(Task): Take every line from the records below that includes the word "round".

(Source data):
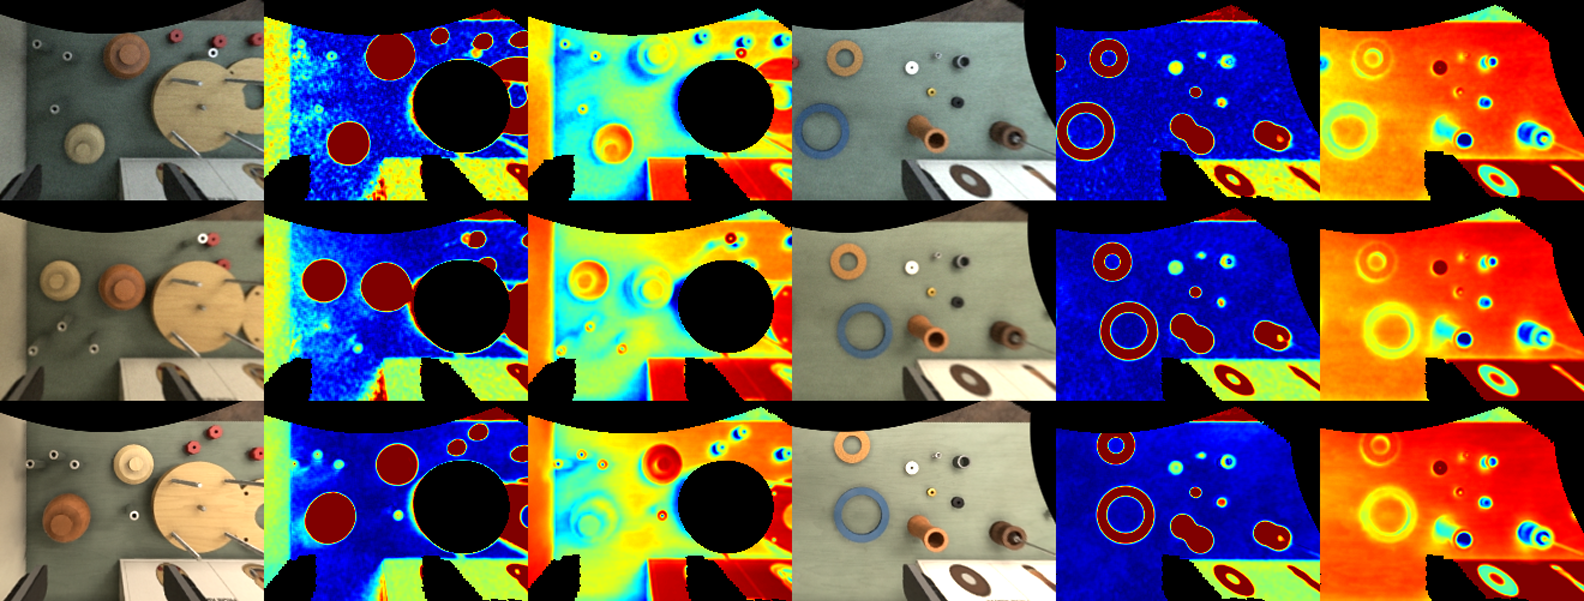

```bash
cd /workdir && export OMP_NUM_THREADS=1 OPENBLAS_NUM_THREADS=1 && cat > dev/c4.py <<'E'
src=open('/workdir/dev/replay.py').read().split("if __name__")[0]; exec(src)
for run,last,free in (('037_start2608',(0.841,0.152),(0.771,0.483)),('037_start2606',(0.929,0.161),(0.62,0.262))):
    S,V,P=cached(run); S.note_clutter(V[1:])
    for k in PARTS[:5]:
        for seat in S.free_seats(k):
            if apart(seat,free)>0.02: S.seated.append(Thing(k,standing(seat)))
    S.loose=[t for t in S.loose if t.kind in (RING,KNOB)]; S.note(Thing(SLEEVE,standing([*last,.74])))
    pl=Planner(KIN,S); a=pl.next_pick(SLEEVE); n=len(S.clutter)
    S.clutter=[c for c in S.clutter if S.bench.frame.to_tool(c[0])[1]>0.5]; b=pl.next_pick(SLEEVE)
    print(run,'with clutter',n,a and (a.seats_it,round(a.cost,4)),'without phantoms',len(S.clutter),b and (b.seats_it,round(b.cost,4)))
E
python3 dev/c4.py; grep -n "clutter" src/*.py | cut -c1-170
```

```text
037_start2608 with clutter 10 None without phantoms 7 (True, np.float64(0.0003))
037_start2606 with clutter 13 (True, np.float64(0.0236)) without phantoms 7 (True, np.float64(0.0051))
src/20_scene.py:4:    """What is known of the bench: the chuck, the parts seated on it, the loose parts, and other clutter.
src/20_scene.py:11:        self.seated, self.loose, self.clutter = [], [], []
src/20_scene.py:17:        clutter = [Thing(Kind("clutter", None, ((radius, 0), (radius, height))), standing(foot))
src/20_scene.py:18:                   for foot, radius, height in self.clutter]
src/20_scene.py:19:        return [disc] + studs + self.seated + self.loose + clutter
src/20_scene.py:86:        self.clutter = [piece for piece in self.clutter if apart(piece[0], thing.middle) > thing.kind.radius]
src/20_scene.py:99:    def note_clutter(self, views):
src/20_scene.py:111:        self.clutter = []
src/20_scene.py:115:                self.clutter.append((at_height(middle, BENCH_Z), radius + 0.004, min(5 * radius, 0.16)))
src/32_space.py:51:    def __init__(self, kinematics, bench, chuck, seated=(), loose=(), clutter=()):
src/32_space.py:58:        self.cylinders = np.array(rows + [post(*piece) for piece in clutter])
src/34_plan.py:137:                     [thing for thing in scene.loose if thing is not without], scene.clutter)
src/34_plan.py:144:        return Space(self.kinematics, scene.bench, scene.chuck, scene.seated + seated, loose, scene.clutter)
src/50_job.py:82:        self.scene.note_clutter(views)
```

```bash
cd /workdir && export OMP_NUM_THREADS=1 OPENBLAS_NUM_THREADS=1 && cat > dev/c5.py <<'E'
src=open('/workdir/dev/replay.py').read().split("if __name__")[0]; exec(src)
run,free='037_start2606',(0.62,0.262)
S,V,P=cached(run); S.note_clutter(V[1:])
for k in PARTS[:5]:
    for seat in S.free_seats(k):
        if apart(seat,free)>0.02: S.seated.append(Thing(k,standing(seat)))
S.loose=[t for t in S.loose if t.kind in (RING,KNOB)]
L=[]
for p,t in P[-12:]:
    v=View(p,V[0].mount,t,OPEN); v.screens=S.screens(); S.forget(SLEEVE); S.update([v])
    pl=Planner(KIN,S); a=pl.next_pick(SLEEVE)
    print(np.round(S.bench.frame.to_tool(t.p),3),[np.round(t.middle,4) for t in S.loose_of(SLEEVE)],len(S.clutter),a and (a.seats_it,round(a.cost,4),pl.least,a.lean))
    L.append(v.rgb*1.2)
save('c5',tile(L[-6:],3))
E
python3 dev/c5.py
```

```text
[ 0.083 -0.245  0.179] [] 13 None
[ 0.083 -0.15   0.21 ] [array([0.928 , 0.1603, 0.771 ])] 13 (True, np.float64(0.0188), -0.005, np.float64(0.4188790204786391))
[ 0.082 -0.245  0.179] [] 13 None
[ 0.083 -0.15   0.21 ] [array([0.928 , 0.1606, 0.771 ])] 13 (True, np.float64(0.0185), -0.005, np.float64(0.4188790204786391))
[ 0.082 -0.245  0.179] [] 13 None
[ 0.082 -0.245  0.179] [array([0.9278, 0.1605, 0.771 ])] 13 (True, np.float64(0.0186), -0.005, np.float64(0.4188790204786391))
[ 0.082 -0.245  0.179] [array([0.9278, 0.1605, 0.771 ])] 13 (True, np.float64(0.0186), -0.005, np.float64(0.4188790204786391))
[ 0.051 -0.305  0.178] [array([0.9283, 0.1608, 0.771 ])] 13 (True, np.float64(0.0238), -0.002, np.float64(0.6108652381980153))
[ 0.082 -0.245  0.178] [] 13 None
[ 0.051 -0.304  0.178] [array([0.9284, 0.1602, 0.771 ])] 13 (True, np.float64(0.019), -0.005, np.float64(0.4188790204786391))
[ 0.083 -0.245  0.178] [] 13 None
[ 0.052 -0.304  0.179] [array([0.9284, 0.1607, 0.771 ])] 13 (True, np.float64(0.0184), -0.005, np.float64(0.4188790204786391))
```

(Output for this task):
    print(run,'with clutter',n,a and (a.seats_it,round(a.cost,4)),'without phantoms',len(S.clutter),b and (b.seats_it,round(b.cost,4)))
    print(np.round(S.bench.frame.to_tool(t.p),3),[np.round(t.middle,4) for t in S.loose_of(SLEEVE)],len(S.clutter),a and (a.seats_it,round(a.cost,4),pl.least,a.lean))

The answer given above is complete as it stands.